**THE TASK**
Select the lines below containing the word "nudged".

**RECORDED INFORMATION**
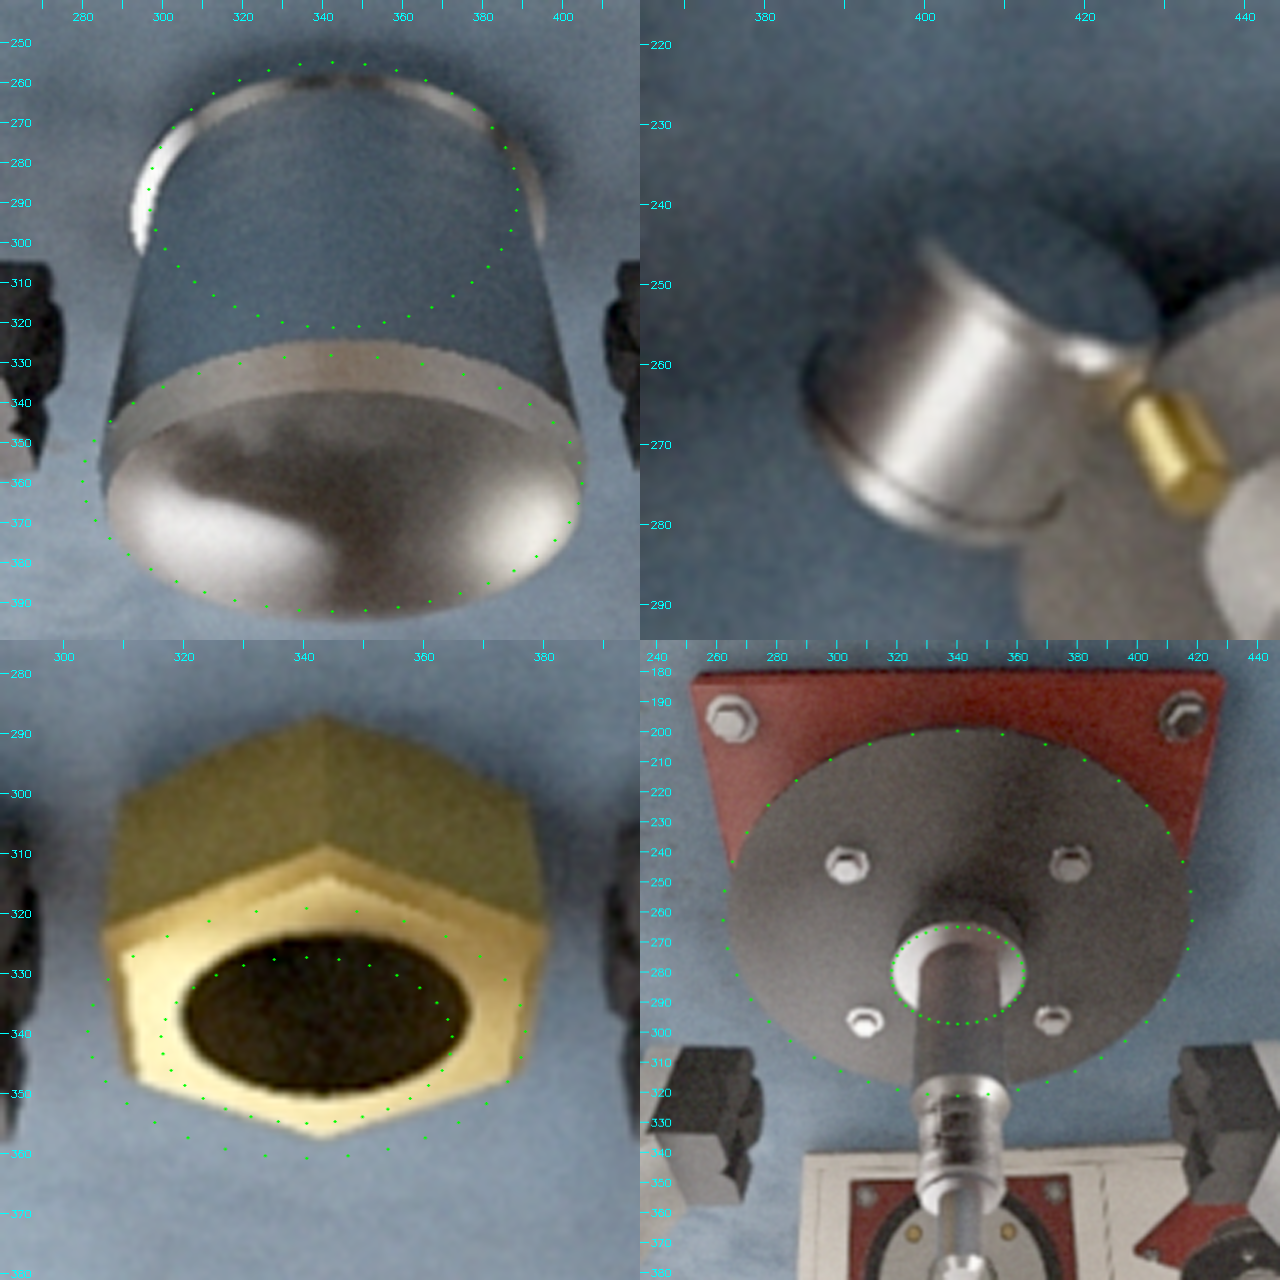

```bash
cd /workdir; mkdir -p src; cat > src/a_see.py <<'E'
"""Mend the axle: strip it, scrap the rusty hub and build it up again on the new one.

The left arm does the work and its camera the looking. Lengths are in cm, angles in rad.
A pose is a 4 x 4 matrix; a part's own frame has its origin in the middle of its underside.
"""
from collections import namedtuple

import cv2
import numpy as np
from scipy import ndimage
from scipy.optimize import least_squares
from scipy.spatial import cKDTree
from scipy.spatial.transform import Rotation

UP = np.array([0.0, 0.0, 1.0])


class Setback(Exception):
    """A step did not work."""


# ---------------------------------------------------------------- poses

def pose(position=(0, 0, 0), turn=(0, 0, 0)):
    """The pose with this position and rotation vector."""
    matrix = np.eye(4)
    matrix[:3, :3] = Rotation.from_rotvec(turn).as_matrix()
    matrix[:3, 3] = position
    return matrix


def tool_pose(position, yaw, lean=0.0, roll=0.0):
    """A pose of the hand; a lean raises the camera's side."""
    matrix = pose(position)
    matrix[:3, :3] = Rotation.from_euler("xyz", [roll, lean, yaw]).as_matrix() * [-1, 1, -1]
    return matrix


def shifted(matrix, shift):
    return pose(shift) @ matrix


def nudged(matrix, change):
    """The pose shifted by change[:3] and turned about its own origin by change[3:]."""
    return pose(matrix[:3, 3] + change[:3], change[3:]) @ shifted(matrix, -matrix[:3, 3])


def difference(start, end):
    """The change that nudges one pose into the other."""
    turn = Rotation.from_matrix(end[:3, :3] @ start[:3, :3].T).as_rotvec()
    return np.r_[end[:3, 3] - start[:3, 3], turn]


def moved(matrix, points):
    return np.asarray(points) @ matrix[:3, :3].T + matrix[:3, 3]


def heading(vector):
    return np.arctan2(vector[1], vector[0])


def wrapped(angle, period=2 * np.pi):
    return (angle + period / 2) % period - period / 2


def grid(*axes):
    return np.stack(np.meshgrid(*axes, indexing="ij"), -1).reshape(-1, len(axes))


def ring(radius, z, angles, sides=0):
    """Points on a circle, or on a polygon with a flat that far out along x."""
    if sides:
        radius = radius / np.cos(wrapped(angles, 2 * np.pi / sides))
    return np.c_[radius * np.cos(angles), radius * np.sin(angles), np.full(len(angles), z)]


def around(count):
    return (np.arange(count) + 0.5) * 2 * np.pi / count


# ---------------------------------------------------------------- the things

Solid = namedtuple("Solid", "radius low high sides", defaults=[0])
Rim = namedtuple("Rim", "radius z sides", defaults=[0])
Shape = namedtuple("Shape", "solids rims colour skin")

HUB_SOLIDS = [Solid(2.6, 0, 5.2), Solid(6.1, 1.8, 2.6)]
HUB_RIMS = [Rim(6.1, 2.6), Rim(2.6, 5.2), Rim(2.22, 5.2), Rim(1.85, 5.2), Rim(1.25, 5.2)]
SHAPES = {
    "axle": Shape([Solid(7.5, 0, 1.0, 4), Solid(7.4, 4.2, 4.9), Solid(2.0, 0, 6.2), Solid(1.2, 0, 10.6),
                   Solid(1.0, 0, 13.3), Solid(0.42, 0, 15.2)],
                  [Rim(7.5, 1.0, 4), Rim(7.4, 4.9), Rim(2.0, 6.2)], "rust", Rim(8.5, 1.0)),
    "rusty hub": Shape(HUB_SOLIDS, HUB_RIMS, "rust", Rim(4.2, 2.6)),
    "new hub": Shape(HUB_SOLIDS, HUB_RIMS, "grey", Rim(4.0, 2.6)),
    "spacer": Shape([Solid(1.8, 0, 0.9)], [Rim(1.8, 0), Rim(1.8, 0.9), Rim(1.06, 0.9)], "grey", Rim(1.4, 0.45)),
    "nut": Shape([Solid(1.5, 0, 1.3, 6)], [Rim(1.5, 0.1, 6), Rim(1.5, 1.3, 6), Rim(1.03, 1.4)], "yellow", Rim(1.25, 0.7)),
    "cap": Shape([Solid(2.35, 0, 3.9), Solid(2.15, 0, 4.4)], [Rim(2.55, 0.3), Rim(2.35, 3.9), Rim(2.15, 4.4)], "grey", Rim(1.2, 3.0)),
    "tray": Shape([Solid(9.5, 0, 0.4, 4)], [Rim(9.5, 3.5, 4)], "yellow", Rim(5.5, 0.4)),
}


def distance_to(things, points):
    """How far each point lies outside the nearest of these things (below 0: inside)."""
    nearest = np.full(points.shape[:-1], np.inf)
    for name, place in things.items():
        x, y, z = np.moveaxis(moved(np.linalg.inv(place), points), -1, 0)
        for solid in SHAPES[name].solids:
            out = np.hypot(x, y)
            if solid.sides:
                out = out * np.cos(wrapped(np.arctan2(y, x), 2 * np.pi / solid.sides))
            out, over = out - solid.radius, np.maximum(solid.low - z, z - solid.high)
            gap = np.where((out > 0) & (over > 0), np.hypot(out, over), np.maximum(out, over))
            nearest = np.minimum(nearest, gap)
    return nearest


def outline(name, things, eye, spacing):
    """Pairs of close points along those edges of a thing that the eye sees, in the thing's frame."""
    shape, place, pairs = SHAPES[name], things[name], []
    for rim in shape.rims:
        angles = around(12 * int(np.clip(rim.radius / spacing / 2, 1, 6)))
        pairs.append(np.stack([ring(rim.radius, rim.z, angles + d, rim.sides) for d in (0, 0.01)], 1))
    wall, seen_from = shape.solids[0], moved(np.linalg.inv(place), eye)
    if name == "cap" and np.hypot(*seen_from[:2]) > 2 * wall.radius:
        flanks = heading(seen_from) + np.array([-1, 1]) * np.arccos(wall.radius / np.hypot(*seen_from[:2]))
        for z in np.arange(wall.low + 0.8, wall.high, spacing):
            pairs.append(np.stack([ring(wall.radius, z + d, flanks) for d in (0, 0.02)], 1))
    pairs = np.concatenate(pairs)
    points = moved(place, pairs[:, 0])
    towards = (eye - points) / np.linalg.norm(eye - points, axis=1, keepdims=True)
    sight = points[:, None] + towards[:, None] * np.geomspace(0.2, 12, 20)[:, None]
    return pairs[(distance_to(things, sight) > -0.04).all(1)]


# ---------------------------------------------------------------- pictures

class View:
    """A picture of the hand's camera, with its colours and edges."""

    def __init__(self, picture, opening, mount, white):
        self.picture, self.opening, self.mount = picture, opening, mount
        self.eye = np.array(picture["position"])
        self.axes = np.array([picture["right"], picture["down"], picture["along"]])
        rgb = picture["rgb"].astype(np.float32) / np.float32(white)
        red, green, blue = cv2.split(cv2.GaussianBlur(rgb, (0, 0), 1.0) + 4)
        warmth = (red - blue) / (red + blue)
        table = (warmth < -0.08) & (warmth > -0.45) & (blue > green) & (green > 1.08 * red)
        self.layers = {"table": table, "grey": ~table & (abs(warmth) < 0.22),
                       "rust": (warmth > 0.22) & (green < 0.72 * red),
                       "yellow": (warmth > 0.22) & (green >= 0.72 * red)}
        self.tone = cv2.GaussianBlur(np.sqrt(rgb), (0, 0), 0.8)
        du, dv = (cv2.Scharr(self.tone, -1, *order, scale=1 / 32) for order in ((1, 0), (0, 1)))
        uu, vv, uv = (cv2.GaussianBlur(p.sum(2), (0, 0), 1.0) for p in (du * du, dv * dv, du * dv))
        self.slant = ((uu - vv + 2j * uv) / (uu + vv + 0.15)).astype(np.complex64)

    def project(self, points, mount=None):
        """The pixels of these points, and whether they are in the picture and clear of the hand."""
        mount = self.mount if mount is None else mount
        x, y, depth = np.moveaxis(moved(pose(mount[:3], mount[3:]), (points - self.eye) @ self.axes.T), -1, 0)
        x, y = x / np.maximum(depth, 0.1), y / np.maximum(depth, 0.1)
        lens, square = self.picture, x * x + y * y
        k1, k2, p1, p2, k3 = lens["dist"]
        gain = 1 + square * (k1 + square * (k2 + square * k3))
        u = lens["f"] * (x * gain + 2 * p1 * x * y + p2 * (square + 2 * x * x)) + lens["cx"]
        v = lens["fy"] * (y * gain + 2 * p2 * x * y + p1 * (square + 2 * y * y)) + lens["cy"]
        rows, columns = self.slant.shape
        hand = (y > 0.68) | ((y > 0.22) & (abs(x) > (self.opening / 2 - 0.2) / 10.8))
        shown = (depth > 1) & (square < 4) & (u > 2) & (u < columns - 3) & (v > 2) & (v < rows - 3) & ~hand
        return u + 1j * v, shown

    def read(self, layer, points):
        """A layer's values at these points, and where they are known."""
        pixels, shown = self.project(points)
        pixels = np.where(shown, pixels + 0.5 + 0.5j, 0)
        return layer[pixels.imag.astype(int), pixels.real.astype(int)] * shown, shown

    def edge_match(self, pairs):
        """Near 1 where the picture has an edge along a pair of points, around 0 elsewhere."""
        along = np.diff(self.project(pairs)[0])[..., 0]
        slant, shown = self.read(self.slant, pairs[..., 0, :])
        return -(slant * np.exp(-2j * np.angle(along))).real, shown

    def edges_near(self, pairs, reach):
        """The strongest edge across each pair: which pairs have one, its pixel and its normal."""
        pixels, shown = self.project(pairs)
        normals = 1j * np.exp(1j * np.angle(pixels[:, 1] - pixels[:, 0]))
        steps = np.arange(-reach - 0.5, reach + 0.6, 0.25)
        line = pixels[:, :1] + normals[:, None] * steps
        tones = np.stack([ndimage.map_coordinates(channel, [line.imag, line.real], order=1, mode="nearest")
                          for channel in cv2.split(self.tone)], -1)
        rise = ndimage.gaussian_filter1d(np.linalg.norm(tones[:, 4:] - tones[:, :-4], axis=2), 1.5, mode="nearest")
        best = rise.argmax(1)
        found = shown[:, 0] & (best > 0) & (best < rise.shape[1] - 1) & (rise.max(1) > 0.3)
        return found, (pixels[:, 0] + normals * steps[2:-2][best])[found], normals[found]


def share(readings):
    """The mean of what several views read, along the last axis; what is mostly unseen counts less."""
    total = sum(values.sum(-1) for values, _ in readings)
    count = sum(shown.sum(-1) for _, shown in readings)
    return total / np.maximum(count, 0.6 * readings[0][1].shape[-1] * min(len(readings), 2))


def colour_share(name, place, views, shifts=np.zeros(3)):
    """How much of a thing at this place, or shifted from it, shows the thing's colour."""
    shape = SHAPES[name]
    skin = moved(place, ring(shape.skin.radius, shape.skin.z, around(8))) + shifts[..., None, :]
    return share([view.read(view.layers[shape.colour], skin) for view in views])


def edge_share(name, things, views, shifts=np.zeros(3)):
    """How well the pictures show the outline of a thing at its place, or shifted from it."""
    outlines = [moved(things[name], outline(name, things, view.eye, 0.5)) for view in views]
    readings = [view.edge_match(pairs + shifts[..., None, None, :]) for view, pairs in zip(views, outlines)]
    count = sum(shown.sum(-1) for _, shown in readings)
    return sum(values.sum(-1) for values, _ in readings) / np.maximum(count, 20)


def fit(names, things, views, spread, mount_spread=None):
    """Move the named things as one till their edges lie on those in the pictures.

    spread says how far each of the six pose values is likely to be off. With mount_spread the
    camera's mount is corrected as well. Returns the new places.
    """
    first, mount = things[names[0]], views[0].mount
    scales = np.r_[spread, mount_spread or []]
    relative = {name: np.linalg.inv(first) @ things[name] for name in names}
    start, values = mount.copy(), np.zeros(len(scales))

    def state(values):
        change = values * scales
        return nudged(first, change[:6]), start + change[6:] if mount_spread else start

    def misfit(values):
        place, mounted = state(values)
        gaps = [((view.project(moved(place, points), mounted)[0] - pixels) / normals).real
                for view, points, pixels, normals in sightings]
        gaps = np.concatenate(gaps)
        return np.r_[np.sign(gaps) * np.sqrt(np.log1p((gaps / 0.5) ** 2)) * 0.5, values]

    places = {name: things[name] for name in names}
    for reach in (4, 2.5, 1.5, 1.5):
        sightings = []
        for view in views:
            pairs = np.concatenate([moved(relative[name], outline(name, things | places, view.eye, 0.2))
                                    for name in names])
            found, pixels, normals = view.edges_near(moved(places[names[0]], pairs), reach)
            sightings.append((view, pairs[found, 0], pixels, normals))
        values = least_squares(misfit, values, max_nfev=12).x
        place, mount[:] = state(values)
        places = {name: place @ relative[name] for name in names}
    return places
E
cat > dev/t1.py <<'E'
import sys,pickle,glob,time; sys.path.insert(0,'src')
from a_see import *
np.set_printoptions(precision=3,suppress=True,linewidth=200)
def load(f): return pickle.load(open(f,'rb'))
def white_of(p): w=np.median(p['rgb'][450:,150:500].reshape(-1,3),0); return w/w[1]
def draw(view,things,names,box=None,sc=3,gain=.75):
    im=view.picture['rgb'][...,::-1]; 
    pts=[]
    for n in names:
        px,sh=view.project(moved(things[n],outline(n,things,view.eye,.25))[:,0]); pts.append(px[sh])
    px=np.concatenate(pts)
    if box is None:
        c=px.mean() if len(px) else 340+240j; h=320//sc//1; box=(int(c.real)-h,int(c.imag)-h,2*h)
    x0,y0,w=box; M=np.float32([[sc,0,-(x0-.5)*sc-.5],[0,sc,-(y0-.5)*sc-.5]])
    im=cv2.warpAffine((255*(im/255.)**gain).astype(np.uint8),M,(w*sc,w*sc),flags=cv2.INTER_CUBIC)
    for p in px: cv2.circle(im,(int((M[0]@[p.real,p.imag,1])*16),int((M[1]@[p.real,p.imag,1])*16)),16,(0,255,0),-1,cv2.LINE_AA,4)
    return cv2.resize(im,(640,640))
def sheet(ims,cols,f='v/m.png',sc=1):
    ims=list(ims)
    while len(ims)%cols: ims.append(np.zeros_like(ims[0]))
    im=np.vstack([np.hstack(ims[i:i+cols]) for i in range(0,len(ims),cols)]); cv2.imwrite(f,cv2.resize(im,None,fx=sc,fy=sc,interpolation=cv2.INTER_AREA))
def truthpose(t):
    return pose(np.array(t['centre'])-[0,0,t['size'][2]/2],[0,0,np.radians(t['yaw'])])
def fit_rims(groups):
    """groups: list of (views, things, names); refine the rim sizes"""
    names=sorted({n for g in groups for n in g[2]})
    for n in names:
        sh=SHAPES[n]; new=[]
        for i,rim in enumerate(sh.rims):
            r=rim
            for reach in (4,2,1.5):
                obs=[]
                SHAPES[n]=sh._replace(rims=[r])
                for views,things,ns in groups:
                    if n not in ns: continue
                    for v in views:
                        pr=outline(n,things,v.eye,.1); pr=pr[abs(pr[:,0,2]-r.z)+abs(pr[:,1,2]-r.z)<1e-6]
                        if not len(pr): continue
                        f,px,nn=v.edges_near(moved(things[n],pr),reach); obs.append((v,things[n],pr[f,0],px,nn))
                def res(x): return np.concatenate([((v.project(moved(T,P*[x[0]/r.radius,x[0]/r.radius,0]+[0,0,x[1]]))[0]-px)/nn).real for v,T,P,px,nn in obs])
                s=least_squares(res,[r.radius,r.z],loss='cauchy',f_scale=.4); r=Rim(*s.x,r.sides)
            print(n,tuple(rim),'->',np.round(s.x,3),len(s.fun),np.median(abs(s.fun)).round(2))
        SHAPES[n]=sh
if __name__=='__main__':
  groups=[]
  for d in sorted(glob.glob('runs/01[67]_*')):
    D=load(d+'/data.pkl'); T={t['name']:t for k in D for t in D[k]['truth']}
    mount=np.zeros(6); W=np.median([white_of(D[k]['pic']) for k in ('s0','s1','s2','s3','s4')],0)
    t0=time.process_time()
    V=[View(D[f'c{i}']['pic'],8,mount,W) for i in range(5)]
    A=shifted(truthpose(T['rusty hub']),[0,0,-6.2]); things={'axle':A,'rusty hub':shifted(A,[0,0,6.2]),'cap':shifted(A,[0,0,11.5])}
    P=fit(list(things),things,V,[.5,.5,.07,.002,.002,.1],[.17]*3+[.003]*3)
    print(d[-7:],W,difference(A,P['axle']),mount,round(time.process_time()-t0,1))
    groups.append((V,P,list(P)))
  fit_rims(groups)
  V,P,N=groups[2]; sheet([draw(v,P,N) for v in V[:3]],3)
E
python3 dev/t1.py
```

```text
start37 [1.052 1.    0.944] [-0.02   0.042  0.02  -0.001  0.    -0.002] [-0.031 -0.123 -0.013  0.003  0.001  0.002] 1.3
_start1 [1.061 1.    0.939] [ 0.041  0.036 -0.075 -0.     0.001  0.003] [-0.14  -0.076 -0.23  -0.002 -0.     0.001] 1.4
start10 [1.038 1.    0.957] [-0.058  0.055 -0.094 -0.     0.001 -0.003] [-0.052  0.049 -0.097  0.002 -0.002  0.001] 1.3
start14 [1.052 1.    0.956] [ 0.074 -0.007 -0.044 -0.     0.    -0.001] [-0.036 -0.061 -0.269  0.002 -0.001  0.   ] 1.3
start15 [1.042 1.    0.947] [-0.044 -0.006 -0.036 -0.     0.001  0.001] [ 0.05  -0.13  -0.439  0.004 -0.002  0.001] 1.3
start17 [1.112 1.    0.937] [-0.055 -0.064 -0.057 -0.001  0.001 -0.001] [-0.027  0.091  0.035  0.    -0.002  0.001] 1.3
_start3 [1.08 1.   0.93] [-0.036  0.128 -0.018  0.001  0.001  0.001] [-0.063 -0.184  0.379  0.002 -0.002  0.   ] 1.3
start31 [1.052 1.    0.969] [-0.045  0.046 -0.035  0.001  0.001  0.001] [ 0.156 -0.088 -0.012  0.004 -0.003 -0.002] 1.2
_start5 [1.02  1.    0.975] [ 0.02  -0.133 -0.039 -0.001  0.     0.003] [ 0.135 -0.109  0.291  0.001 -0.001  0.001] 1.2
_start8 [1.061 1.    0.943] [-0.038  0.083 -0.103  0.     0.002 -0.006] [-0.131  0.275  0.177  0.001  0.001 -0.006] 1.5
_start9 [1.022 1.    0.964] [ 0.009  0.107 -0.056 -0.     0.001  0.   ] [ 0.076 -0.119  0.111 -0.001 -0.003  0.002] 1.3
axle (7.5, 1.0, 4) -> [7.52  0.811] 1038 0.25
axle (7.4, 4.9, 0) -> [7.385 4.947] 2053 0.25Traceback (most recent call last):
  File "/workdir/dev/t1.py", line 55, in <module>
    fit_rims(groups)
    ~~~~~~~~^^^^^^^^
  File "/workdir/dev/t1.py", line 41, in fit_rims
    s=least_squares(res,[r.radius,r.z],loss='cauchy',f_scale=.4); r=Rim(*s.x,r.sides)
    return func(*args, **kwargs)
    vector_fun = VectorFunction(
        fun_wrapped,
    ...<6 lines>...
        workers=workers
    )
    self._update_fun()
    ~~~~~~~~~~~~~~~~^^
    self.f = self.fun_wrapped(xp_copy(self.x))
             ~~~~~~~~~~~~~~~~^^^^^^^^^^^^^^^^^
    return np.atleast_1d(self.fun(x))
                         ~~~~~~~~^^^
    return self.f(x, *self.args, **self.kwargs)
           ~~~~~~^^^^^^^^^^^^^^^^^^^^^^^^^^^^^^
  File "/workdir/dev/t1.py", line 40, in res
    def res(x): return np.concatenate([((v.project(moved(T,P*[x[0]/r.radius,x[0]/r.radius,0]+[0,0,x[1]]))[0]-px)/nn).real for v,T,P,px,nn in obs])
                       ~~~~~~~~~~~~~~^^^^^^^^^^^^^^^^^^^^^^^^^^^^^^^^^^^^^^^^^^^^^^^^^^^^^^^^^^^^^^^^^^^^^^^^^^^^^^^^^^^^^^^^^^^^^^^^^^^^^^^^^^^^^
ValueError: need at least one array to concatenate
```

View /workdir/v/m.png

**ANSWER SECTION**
def nudged(matrix, change):
        return nudged(first, change[:6]), start + change[6:] if mount_spread else start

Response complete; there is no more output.